Almost everyone suffers from minor acne at some point in their lives. It is the most prevalent skin ailment in the United States, according to the American Academy of Dermatology.

Many individuals and healthcare providers rely on over-the-counter and prescription drugs to treat acne as well as the scarring that can sometimes accompany it. When such choices fail, people may resort to particular medical procedures and treatments. Finding the correct therapy, however, is only the first step; the next step is determining how to pay for it. Here’s what you should know about insurance and medical procedures for acne and acne scars.

The most prevalent acne treatment methods

The following are examples of popular in-office acne treatments:

  • Steroid injections: A cortisone injection can flatten a deep, painful nodule or cyst and remove redness within two to four days. A patient without insurance will have to pay between $25 and $100 for every shot.
  • Laser/light therapy: By exposing your skin to different types of light (red, blue, or a mix) or pulsed light and heat, the germs that cause breakouts can be eliminated. Most individuals require numerous treatments to produce benefits that last between two and four months. Because most health insurance companies consider this treatment experimental, they do not cover it. Expect to spend between $40 and $60 every session.
  • Chemical peels: Although most health insurers consider superficial chemical peels to be experimental or exploratory (meaning they will not be reimbursed), they can help manage some forms of acne and improve skin look. The procedure, which helps to unclog pores and remove dead skin cells, may range in price from $75 to $5,000. In general, the deeper the peel, the more expensive it is.
  • Microdermabrasion: One approach for reducing acne scars is microdermabrasion. Your doctor will use a tiny portable instrument to gently remove the outer layer of your skin during this operation. Insurance companies consider it a cosmetic operation, so plan to spend at least $130 each session. For the greatest results, you may require five to twelve sessions.
  • Surgery: Your doctor may recommend surgical excision or extraction to drain and eliminate a tenacious lesion in specific situations. This sort of surgery is frequently considered medically essential for the treatment of acne by health plans, which means it is usually covered by insurance.
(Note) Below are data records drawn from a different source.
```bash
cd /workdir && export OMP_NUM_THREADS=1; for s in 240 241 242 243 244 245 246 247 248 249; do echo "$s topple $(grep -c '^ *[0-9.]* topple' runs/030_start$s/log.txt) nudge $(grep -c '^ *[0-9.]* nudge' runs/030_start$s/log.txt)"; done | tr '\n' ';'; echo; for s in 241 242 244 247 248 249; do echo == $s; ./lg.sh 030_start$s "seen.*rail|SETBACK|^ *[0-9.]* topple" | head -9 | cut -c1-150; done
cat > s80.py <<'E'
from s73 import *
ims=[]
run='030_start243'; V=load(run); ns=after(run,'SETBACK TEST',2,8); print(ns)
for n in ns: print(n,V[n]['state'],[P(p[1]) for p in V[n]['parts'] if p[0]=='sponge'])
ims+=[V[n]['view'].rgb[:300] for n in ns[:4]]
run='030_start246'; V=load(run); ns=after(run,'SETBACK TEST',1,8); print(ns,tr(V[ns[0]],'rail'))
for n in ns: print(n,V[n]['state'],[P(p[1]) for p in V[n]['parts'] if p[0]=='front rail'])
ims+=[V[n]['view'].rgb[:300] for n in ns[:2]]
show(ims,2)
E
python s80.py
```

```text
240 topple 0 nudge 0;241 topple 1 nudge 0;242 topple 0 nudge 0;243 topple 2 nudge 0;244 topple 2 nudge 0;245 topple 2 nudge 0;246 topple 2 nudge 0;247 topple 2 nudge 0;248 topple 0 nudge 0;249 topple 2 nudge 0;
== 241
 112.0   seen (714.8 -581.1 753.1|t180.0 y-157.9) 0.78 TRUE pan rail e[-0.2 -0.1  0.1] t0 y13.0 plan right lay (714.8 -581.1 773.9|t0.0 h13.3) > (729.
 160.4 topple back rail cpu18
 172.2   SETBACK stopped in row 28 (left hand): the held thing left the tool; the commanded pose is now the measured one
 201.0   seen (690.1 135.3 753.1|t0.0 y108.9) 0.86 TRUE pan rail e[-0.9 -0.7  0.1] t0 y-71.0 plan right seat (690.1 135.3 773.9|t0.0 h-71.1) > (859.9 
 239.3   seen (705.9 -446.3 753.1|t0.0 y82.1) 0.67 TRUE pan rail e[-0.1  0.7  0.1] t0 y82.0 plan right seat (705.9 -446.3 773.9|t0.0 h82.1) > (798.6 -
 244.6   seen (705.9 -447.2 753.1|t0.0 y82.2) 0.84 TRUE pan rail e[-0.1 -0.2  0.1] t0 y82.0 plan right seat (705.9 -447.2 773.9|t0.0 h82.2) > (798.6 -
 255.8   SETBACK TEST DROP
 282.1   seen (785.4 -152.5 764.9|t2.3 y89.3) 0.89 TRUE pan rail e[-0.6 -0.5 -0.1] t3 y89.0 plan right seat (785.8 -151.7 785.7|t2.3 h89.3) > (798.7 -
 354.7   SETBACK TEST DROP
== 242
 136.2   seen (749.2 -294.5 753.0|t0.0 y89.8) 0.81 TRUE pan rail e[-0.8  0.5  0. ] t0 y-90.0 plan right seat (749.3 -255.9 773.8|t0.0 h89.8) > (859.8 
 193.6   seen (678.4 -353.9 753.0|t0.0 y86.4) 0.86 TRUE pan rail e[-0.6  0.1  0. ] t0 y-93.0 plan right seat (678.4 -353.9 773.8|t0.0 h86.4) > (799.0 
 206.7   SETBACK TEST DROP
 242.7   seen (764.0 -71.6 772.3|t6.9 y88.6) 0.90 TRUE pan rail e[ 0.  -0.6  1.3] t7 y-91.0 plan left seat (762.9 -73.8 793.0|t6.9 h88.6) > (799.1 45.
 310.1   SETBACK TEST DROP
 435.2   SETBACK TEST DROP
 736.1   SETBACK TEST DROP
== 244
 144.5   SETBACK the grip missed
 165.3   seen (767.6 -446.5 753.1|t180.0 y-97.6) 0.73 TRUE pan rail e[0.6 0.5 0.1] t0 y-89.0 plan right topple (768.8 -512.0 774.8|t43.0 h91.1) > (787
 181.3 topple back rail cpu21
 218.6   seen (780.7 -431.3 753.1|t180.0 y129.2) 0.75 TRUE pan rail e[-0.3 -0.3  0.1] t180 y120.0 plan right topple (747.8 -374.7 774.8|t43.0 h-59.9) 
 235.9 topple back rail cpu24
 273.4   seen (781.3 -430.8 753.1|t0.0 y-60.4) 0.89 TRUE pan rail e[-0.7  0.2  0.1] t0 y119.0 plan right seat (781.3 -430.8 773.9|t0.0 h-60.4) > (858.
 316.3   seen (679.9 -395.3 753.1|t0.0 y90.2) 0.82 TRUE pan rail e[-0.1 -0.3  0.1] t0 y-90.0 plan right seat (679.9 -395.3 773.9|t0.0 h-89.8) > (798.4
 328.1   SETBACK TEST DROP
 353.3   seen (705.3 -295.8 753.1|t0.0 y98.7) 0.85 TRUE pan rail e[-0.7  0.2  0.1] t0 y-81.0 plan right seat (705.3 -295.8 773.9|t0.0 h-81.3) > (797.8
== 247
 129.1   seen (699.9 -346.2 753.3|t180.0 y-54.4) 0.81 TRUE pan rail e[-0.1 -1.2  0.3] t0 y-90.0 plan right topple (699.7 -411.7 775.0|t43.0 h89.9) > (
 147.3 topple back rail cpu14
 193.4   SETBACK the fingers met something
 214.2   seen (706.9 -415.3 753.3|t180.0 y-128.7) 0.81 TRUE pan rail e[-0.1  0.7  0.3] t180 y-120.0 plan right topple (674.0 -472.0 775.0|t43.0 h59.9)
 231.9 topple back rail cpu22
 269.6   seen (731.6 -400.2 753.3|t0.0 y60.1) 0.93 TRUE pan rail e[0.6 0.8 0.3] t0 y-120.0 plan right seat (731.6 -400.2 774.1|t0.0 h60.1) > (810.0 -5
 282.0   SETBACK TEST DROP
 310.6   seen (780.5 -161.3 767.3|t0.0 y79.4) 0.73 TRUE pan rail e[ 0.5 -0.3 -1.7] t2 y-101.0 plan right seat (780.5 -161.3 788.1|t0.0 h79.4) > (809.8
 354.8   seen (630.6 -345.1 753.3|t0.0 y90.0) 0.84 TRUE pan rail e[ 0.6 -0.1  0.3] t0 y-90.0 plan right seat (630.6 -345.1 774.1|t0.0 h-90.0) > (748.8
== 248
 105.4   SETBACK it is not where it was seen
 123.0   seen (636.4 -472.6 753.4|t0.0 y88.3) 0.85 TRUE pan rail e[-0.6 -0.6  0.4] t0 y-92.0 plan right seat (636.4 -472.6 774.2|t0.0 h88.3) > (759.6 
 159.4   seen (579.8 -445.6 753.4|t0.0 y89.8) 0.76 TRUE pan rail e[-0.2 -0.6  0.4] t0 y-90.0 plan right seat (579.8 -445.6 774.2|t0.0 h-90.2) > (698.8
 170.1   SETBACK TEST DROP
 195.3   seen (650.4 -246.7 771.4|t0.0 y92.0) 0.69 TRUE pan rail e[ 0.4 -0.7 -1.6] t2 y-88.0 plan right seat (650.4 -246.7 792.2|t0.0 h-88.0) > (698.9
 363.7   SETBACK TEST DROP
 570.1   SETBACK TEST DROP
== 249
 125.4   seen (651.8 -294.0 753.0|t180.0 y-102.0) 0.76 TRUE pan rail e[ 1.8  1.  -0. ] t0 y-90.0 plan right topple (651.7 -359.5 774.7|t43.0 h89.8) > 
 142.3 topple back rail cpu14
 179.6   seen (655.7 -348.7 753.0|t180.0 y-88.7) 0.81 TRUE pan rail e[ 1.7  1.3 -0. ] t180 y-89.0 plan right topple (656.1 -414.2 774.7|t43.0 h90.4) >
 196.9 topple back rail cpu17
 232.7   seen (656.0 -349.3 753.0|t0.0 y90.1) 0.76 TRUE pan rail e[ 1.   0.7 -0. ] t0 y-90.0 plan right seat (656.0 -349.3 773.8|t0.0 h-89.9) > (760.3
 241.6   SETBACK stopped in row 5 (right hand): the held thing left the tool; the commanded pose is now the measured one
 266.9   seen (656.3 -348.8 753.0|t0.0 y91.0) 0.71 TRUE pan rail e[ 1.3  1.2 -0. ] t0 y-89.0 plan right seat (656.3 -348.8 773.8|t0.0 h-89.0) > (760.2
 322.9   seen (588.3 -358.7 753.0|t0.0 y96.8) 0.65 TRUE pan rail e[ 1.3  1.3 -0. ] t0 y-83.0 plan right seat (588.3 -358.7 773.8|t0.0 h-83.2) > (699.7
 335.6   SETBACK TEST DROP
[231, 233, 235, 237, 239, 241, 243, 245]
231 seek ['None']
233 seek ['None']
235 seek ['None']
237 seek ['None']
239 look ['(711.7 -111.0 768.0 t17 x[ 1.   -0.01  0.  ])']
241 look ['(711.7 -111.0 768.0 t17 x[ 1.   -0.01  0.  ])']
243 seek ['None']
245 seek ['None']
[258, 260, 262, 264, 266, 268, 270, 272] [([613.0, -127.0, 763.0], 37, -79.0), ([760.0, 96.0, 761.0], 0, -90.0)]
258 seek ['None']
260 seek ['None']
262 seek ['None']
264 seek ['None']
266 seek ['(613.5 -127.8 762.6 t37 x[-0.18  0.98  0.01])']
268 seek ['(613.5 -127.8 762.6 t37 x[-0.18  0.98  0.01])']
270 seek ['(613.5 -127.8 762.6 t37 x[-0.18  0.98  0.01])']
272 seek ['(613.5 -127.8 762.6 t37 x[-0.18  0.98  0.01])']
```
Insurance policies that may or may not cover certain treatments

While your doctor can provide these therapies in the office, your health insurance may or may not cover them. The majority of the time, coverage is determined by whether the insurer believes the therapy is medically required.

If your private health insurance plan deems a procedure medically essential, you will most likely be liable for the visit or operation’s copay. This depends on whether you see your primary care physician or a specialist such as a dermatologist or cosmetic surgeon.

Coverage for acne procedures is less probable if you have a Medicare health plan. Patients must continue pay 20% of the cost for skin disorders that are covered by Medicare (for example, psoriasis) after their deductible is reached.

How to Determine Insurance Coverage

Examine your plan’s Summary of Benefits and Coverage to determine what is and isn’t covered (or SBC). This document, which is needed for all health plans, details the services that the plan covers and how much they cost. You can get it via your patient portal or by phoning your insurance carrier.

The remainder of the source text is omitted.